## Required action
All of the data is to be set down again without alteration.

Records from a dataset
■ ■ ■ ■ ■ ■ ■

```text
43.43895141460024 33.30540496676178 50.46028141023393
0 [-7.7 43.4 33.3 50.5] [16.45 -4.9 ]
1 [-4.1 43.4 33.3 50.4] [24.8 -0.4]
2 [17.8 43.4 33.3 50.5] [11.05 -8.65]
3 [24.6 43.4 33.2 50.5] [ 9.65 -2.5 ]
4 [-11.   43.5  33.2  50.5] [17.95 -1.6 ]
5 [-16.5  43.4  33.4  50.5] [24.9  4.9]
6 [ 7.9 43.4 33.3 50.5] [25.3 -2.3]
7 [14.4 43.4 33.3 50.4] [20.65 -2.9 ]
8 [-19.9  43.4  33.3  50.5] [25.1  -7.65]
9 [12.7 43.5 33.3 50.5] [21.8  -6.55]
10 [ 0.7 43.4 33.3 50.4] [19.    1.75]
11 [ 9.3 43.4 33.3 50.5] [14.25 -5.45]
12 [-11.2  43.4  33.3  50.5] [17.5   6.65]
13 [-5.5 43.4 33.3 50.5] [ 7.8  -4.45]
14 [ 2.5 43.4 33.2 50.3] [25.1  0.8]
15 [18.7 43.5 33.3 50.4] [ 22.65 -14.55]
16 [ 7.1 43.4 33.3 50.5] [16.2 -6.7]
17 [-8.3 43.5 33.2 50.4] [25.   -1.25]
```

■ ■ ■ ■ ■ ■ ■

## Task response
```text
43.43895141460024 33.30540496676178 50.46028141023393
0 [-7.7 43.4 33.3 50.5] [16.45 -4.9 ]
1 [-4.1 43.4 33.3 50.4] [24.8 -0.4]
2 [17.8 43.4 33.3 50.5] [11.05 -8.65]
3 [24.6 43.4 33.2 50.5] [ 9.65 -2.5 ]
4 [-11.   43.5  33.2  50.5] [17.95 -1.6 ]
5 [-16.5  43.4  33.4  50.5] [24.9  4.9]
6 [ 7.9 43.4 33.3 50.5] [25.3 -2.3]
7 [14.4 43.4 33.3 50.4] [20.65 -2.9 ]
8 [-19.9  43.4  33.3  50.5] [25.1  -7.65]
9 [12.7 43.5 33.3 50.5] [21.8  -6.55]
10 [ 0.7 43.4 33.3 50.4] [19.    1.75]
11 [ 9.3 43.4 33.3 50.5] [14.25 -5.45]
12 [-11.2  43.4  33.3  50.5] [17.5   6.65]
13 [-5.5 43.4 33.3 50.5] [ 7.8  -4.45]
14 [ 2.5 43.4 33.2 50.3] [25.1  0.8]
15 [18.7 43.5 33.3 50.4] [ 22.65 -14.55]
16 [ 7.1 43.4 33.3 50.5] [16.2 -6.7]
17 [-8.3 43.5 33.2 50.4] [25.   -1.25]
```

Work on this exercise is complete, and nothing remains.